Some U.S. analysts insist that a more robust U.S. military presence is necessary to curb China’s ambitious territorial claims in the region. Without a doubt, China has recently taken a more aggressive stance in regional territorial disputes over dwindling natural resources, angering many of its neighbors. But by turning to the United States as a check against China, less powerful nations invite a bargain with the devil as Washington will advance its own strategic interests. And by getting itself involved, Washington risks encouraging China’s rivals to behave more provocatively, as well as angering China itself. According to Mel Gurtov, “While accepting that the United States is a Pacific power, Chinese authorities now resist the notion that the United States has some special claim to predominance in Asia and the western Pacific.”

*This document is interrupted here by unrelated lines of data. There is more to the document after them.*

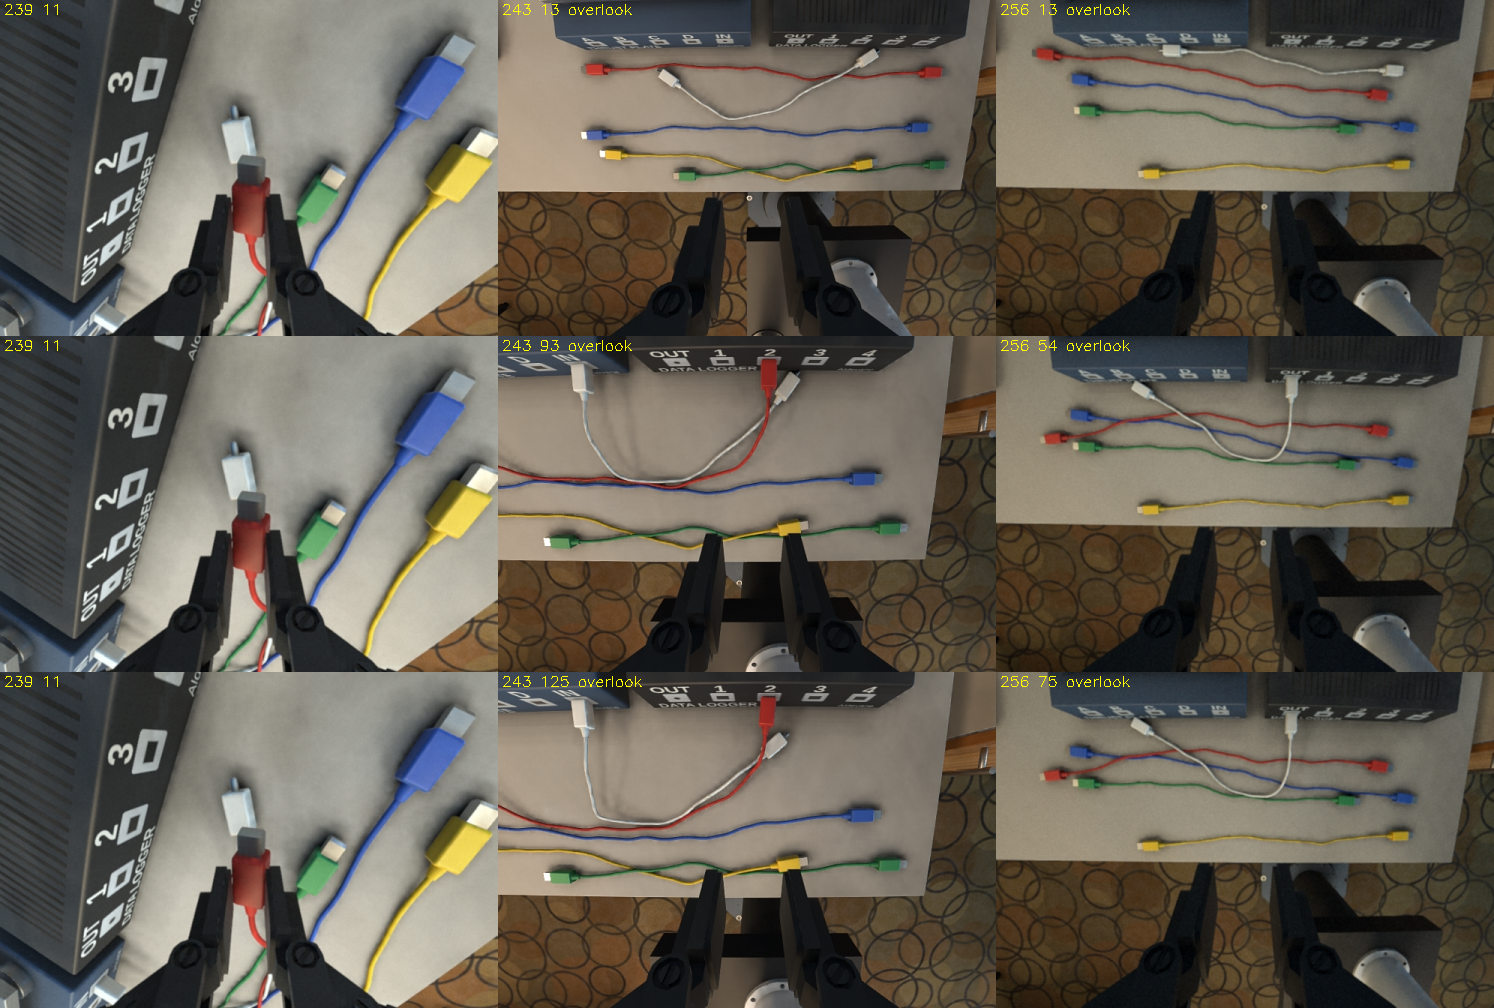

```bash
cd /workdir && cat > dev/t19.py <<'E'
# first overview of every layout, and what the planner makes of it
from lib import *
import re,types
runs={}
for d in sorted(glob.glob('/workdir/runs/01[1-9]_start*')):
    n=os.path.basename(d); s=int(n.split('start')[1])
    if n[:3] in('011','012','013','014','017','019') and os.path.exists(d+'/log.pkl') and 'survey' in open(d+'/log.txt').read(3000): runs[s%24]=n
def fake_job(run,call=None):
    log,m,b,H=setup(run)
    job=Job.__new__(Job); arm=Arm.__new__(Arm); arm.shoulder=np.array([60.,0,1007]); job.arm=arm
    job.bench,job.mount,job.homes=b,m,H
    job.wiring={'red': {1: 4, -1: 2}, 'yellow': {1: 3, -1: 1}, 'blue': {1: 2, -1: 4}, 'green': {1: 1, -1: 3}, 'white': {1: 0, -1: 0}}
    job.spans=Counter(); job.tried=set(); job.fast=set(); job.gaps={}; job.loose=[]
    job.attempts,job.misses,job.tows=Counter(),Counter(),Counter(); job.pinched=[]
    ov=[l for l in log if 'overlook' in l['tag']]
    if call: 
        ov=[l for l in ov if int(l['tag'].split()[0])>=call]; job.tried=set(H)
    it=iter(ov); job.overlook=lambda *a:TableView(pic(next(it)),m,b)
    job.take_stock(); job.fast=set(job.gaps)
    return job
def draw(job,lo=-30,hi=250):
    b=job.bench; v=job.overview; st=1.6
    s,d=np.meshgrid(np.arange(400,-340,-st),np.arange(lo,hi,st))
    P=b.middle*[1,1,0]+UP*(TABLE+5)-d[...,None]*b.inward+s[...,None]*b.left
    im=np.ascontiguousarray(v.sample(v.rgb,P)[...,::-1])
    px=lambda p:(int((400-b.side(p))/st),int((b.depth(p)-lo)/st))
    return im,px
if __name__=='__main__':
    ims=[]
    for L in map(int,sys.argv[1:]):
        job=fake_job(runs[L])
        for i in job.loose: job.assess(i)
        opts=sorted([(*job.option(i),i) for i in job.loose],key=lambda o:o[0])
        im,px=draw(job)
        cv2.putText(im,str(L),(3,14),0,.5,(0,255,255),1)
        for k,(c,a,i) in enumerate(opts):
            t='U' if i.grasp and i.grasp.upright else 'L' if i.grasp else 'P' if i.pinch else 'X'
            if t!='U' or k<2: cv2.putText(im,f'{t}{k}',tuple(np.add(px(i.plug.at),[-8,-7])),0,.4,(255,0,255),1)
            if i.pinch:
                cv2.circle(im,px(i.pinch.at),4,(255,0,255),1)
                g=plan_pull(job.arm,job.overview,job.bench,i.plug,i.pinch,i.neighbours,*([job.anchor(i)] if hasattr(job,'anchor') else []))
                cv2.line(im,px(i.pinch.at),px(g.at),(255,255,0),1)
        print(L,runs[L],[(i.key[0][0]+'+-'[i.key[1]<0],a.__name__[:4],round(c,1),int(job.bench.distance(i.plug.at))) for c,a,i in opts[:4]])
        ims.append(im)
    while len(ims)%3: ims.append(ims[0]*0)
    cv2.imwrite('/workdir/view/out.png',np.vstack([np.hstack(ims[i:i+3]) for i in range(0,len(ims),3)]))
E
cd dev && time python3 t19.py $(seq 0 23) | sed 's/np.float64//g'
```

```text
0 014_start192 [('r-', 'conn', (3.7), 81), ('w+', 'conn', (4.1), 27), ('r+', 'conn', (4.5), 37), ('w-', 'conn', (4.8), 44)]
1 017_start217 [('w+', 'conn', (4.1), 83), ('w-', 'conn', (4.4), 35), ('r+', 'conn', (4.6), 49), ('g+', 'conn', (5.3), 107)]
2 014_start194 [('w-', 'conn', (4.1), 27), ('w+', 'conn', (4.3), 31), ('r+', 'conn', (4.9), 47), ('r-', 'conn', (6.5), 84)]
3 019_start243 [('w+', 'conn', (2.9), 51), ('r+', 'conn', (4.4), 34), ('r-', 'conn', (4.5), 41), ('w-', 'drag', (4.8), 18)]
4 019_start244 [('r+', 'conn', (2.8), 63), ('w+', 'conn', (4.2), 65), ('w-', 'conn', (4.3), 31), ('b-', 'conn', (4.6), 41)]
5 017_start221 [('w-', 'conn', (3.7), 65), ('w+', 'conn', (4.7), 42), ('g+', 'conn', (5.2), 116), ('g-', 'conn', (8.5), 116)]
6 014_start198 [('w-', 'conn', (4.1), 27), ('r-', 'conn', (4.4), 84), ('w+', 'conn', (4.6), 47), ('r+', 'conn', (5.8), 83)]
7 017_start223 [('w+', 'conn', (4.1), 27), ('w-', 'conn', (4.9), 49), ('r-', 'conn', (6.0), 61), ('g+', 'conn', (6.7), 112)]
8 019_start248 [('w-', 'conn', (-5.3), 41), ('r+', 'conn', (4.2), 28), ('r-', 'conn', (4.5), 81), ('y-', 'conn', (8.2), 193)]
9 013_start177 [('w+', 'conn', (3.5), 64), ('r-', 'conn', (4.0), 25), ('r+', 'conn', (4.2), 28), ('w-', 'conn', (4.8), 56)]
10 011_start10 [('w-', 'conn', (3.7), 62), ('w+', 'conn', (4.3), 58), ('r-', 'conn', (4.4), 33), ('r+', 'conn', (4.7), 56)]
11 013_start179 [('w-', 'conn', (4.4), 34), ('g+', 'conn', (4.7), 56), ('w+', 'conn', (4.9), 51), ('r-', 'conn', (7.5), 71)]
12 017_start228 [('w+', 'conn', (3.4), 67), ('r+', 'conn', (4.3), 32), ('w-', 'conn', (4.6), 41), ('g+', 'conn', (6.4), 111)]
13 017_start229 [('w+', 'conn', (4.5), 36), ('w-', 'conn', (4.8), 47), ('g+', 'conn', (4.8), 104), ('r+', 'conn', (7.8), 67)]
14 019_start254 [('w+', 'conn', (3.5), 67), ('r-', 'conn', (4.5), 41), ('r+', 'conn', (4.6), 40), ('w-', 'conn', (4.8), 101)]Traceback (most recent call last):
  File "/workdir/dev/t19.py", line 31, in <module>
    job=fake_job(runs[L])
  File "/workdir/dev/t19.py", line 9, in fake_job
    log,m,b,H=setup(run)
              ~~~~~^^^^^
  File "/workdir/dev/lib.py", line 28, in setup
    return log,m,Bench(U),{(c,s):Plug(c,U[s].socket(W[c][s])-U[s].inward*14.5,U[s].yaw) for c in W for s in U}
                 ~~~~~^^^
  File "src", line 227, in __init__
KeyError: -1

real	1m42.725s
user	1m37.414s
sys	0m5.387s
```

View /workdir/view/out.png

In this year which marks the 100 year anniversary of the beginning of World War I, the first great bloodletting of the modern era, the world should avoid steps to divide into contending blocks of powers. With the world facing the pressing issues of global climate change, biodiversity loss, rising food prices, and declining sources of fossil energy, what is now needed more than ever are policies that promote local, sustainable economies that ensure the well-being of their people and protect the ecosystems upon which all of our lives depend. The grim truth of our mutual need for a common security was first demonstrated in the holocaust U.S. militarism visited on Hiroshima and Nagasaki. The TPP which seeks to isolate and surround China, and shift all power from young democracies to the control of corporate oligarchies intent on profit at any cost is the opposite of the policy that is needed but with multinational elites and the U.S. government pushing undemocratic monstrosities like the Pacific Pivot and the TPP, prospects for a more genuine security appear more distant than ever. To defeat the TPP we need to defeat the Fast Track Legislation now in Congress and to form a common bond with the peoples of the region and the world to build international institutions to secure common prosperity and security.